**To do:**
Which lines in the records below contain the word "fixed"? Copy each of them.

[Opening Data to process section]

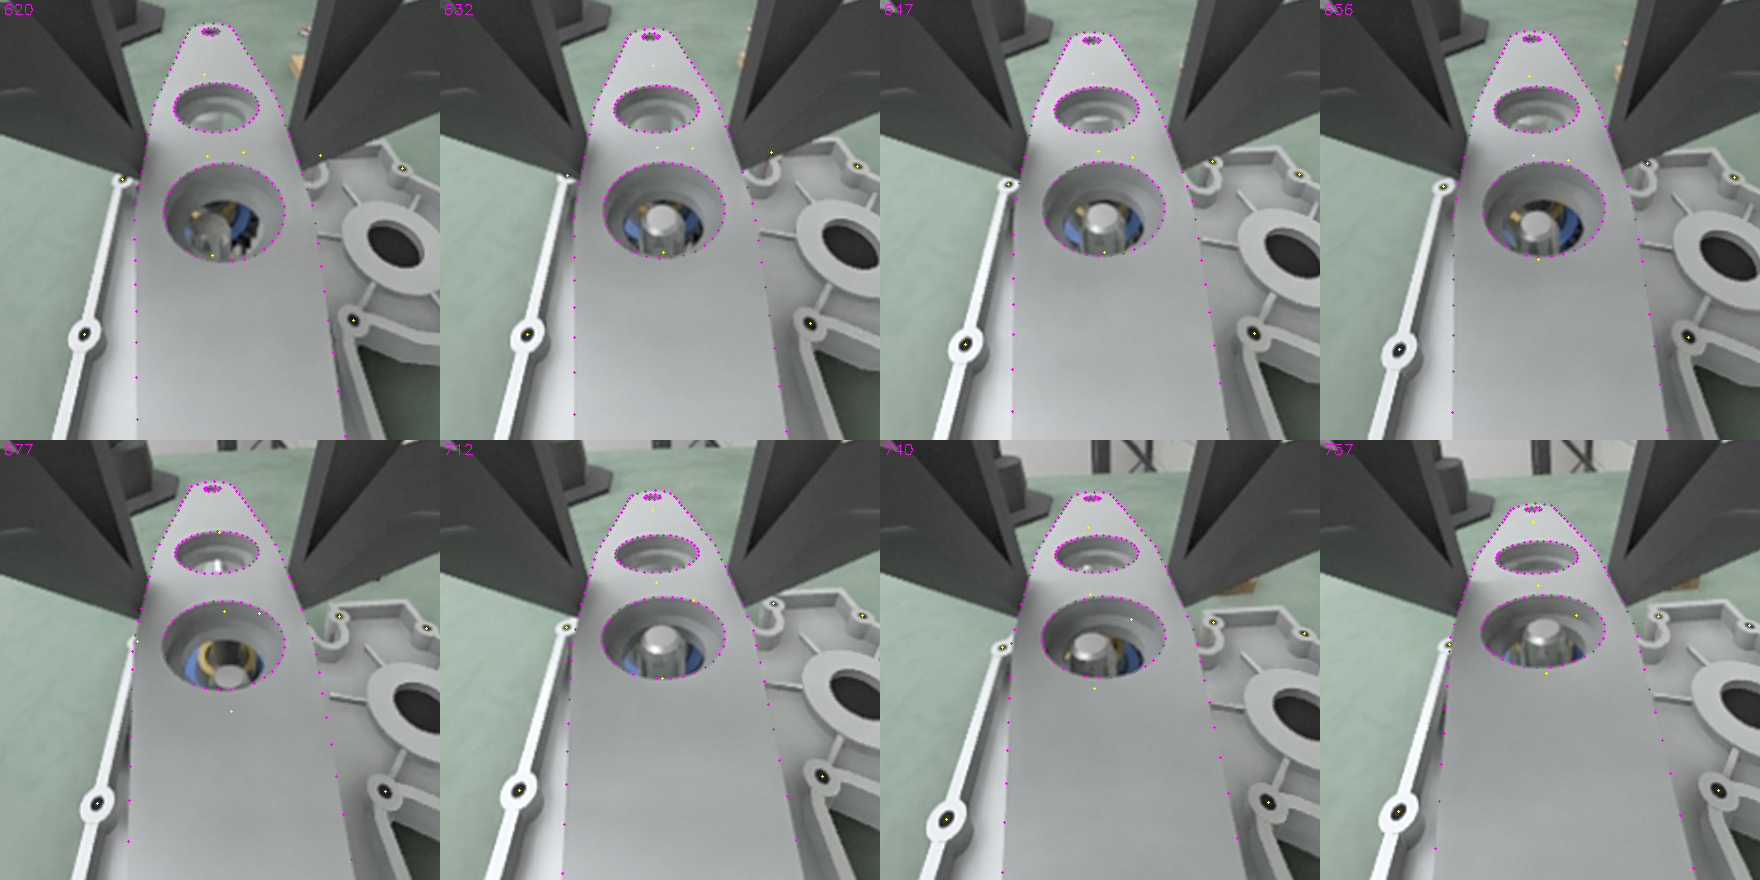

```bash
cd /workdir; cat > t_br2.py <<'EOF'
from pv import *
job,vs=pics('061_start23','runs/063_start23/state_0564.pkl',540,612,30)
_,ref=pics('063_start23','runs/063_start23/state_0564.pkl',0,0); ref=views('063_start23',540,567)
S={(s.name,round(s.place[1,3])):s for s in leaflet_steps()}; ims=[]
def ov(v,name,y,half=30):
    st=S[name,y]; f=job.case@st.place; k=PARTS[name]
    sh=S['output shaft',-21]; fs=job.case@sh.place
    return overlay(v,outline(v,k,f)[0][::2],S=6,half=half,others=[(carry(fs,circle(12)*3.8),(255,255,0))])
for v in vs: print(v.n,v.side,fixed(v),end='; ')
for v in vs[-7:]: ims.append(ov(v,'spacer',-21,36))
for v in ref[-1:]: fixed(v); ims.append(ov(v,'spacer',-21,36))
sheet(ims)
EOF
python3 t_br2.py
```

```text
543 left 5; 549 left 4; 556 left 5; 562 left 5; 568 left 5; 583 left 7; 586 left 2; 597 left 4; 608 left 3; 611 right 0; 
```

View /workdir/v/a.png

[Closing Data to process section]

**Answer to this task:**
for v in vs: print(v.n,v.side,fixed(v),end='; ')
for v in ref[-1:]: fixed(v); ims.append(ov(v,'spacer',-21,36))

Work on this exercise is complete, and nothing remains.